11/23/2022 @ 1:31 am
“Racism is typically a White phenomenon, not a Black one.”
—–Koshersalaami
Terry McKenna would vehemently argue this point to the contrary….
Koshersalaami could never have won him over with his persuasive ‘sales pitch’.
11/23/2022 @ 7:59 am
One time at the original OS I said that this was whites’ original sin, and got slammed. Although I’m not religious, the concept of original sin is intriguing. It was conceived by humans who must have been aware that what they were doing would become a burden to be borne by humans who came after them, perhaps forever. It’s such a blame game practice, i.e. original sin is something ‘god’ placed on us, rather than something we did to ourselves.
11/23/2022 @ 1:54 am
Does anyone remember this bit of Trump racist hypocrisy?:
11/23/2022 @ 8:07 am
A fan! A great guy! Please die a horrible death
So Ron, aware that you do not speak for all Black people, what is up with those Blacks For Trump??
11/23/2022 @ 8:57 am
“…what is up with those Blacks For Trump??”
Suzanne:
Stupid is as stupid does!
11/23/2022 @ 10:32 am
I feel rather prescient at the moment.
I always thought the use of one’s real name on sites like this opened up one to the possibility of being maligned later without any chance for defense.
I was correct.
11/23/2022 @ 11:34 am
If we’re talking about Mr. McKenna I am absolutely defending him but you are still correct.
11/23/2022 @ 12:25 pm
I see that now, but not before I posted. Thank you for that much.

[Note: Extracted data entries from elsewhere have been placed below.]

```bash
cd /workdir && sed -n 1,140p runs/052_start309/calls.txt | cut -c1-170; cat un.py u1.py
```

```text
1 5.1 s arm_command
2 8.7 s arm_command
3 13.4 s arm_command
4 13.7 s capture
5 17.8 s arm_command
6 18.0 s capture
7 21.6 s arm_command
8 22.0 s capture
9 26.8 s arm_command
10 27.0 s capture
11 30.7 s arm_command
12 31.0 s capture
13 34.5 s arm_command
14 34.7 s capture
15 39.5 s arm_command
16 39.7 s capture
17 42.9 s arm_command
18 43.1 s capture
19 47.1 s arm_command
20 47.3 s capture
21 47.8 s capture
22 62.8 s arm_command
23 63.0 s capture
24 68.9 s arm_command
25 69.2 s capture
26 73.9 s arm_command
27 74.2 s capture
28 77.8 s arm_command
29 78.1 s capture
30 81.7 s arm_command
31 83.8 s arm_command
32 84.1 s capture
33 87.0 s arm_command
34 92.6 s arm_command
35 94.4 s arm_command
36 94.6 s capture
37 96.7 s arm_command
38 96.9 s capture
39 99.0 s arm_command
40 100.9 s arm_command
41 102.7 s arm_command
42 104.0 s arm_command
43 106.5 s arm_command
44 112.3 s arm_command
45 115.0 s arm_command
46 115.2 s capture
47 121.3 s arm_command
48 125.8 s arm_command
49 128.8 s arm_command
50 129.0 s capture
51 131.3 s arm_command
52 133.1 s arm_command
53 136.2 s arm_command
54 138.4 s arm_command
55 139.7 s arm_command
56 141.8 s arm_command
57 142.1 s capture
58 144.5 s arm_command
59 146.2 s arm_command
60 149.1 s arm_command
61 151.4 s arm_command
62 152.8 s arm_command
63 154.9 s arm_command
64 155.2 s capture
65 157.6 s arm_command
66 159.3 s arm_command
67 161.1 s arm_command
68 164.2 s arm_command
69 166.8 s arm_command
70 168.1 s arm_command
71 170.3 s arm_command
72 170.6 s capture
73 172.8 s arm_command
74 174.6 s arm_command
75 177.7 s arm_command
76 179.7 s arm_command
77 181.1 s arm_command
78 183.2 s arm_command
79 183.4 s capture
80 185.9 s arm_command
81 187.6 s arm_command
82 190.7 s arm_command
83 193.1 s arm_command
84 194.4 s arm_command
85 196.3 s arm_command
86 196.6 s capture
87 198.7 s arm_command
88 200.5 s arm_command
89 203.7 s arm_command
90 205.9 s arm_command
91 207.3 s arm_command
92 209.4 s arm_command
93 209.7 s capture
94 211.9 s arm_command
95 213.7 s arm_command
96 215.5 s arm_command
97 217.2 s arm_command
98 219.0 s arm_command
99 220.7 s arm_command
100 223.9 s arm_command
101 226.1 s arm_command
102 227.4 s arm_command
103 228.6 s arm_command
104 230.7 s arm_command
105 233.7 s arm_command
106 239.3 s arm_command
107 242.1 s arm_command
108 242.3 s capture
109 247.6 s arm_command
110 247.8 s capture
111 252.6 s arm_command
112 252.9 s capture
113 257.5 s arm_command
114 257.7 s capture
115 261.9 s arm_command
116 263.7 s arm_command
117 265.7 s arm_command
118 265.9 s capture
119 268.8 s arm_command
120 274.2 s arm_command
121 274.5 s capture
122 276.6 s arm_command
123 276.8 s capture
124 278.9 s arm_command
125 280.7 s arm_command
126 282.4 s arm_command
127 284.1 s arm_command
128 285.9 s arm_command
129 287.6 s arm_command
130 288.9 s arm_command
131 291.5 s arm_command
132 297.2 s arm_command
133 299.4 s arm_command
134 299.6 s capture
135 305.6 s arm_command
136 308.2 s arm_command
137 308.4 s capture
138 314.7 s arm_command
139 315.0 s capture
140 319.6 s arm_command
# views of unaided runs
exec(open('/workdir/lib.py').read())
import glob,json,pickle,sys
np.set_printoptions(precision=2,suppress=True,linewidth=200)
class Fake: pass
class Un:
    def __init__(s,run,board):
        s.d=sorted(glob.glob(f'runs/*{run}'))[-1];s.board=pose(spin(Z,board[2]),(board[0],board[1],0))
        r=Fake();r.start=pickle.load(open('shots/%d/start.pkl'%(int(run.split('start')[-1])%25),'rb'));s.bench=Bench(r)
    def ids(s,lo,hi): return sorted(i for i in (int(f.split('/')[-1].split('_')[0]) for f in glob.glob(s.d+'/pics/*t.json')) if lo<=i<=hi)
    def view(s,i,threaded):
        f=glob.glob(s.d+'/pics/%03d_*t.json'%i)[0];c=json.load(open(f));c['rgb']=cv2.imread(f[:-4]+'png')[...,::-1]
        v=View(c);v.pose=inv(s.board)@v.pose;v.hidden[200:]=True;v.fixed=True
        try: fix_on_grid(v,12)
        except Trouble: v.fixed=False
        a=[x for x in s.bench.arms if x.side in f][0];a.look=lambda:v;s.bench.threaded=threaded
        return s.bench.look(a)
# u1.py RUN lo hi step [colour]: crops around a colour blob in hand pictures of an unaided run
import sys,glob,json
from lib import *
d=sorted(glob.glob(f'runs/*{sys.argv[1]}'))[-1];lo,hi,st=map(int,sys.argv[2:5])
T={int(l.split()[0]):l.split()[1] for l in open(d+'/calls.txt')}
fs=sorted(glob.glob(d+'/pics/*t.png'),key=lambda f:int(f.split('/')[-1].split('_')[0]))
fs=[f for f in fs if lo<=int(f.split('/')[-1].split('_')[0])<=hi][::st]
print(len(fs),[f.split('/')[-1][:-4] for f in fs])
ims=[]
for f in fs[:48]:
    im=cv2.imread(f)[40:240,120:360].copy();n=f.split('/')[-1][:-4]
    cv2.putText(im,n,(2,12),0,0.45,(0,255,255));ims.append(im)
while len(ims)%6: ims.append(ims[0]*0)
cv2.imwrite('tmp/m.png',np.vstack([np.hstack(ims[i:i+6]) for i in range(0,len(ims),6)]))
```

It is quite disconcerting to see so many self-aggrandizing statements elsewhere in this thread, but not unexpected.
11/30/2022 @ 1:19 pm
Golly-molly! Divide and conquer! PC-Mag has a frozen page, as I ‘tempted to hone-down learn’ about Instagram’s suspect superpower usury. Quid pro quo as the flowers grow …. One would suppose, say, that Hawaii will burst into flames. Wait, say it ain’t so! Next thing you know, Joe DiMaggio exits. I close my eyes … asperand …comment draft … deploy that life raft … purple prose … that heavy parlor book … ok all that French I took
01/12/2023 @ 3:59 pm
When I get this LO;} I sometimes spin or view and listen to JFK’s inaguration speech.
Alsoul hath anyone noticed that our peace sign is a Y encircled?
01/13/2023 @ 10:20 am
Not quite a Y.
The peace sign is part of my avatar. It is overlaid on a star of David. I.e. kosher, Salaam.